Linkage disequilibrium (LD) is the deviation from independent segregation of alleles between loci, and is dependent on recombination rate and population history. The extent of LD is an important parameter for mapping genotype-phenotype associations within a population. We estimated the LD for the medaka Kiyosu population from the 16 parental sample genotypes expressed as r², which expresses the key relationship in association mapping. r² was calculated for all SNP pairs in 1 Mb windows overlapping by 500 kb across Medaka chromosome 1, and plotted against distance for a sample of 21976 pairs. The main plot shows a blow up of distances between 0 and 25Kb, with data for pairs of SNPs up to 1 Mb apart shown in the inset region. Median r² between pairs of SNPs drops with increasing distance to a minimum around 12.5 kb. In human r² stabilizes at ~37 kb, ~3 times larger. For our medaka data, ~85% of SNP pairs with r² > 0.8 mapped to the same gene, with ~37% mapping to the same exon. Thus fine mapping in this Medaka panel should be possible to the resolution of single genes and frequently even to a single exon. We also estimated haplotype block size across 15 of the medaka chromosomes using the method of Gabriel et al. (2002). The mean haplotype block size was 712 bp (median 259 bp) with a maximum of ~78 kb.

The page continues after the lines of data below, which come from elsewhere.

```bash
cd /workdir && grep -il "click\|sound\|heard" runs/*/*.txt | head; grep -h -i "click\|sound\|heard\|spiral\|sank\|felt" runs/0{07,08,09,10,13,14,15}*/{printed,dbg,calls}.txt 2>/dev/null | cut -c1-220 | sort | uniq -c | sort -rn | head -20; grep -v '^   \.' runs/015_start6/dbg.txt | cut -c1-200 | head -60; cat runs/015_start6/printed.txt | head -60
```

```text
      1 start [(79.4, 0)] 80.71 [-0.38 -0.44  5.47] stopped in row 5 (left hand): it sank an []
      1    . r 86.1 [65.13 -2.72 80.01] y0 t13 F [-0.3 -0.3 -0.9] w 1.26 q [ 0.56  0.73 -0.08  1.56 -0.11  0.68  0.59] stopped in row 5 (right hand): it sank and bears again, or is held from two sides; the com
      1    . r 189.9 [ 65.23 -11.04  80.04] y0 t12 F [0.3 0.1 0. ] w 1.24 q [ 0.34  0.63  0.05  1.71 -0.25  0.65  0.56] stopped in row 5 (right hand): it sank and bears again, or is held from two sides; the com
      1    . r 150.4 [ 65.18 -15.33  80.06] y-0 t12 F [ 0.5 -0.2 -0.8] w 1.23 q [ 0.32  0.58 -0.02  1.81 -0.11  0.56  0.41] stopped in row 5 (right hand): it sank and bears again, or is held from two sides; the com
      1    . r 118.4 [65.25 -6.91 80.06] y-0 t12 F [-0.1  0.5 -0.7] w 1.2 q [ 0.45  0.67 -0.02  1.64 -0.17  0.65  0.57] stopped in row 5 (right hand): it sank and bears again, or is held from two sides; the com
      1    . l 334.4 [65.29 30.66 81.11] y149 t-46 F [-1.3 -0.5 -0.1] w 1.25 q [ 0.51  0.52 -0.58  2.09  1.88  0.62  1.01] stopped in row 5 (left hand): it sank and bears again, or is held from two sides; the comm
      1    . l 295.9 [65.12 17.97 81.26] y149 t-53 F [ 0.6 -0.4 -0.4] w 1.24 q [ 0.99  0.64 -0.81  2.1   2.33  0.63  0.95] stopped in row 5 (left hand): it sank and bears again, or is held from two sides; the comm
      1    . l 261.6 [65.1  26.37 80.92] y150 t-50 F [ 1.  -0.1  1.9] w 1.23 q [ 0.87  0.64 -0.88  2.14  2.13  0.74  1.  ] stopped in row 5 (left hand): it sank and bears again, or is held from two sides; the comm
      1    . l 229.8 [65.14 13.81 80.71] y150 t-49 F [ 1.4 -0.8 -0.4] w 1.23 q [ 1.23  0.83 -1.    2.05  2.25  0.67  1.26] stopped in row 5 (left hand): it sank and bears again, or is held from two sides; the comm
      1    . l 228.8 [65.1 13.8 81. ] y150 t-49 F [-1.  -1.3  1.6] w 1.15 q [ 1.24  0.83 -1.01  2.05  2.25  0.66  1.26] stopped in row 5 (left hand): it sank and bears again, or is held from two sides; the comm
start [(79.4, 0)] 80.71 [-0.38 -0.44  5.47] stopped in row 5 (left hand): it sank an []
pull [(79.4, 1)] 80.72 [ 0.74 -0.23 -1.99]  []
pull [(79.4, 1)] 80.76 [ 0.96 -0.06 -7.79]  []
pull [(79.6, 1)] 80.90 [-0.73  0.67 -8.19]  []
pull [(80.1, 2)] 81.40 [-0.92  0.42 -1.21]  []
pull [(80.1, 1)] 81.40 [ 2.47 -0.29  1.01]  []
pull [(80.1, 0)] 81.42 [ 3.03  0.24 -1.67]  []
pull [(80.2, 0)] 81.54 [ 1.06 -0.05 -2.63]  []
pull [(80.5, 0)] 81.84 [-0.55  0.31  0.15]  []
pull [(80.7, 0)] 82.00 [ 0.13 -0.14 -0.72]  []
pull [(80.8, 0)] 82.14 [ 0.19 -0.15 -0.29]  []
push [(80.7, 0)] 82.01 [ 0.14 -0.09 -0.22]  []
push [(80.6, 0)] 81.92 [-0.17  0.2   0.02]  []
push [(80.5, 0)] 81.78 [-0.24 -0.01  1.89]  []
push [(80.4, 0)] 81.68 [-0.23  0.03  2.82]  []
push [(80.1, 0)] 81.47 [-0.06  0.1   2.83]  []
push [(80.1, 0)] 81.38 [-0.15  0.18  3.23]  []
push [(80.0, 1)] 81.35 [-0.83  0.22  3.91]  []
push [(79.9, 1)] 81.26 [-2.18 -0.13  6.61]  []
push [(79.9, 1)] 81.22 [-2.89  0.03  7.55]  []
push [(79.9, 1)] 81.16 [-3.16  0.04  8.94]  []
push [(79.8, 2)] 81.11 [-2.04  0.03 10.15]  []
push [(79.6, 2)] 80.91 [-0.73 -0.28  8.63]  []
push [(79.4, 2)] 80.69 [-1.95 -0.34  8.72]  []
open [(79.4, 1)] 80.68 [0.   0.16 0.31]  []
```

Example haplotype blocks are available.

Phenotypic Variation

An important feature of a population panel is that it is expected to exhibit appreciable phenotypic variation across individual lines. To characterize one set of phenotypes we took advantage of the Southern inbred lines already in existence since these are likely to be representative of lines generated from the Kiyosu population, allowing us to easily characterize broad sense heritability of phenotypes. We used light microscope-based imaging combined with an automatic annotation algorithm to derive a number of morphometric features across four Southern (HdrR, Icab, HNCMH2, HO5), two Northern strains (Kaga, HNI) and the Kiyosu population (Figure 6A and Supplementary Figures 2 and 3) from both lateral and dorsal viewpoints. The morphometric analysis of the six inbred lines shows reassuringly that the body length measurement was almost perfectly correlated between the two viewpoints. As expected in a fish the majority of the variance between individuals correlates with body length, and so we normalized the remaining morphometric phenotypes by body length. Of the 7 phenotypes analyzed, 4 show greater than 30% broad sense heritability i.e. the differences between strains explained 30% or more of the variance (Figure 6B). An example is shown in Figure 6C where a fish from the HdrR strain has substantially smaller eyes relative to body length than the Icab strain (compare box plot in Figure 6D). The broad sense heritability estimate is similar to analogous morphometric measurements between inbred mouse strains, suggesting that medaka populations have similar levels of phenotypic variation as observed between laboratory mouse strains. Many other established phenotypes that differ between medaka strains have been observed during the prior century of research on this fish (Hyodo-Taguchi 1990; Ishikawa et al. 1999; Kimura et al. 2007) and further work will be needed to examine the suitability of this population for each phenotype. Given the high diversity of alleles in the Southern population we can expect many phenotypes to have least some genetic variance in this population.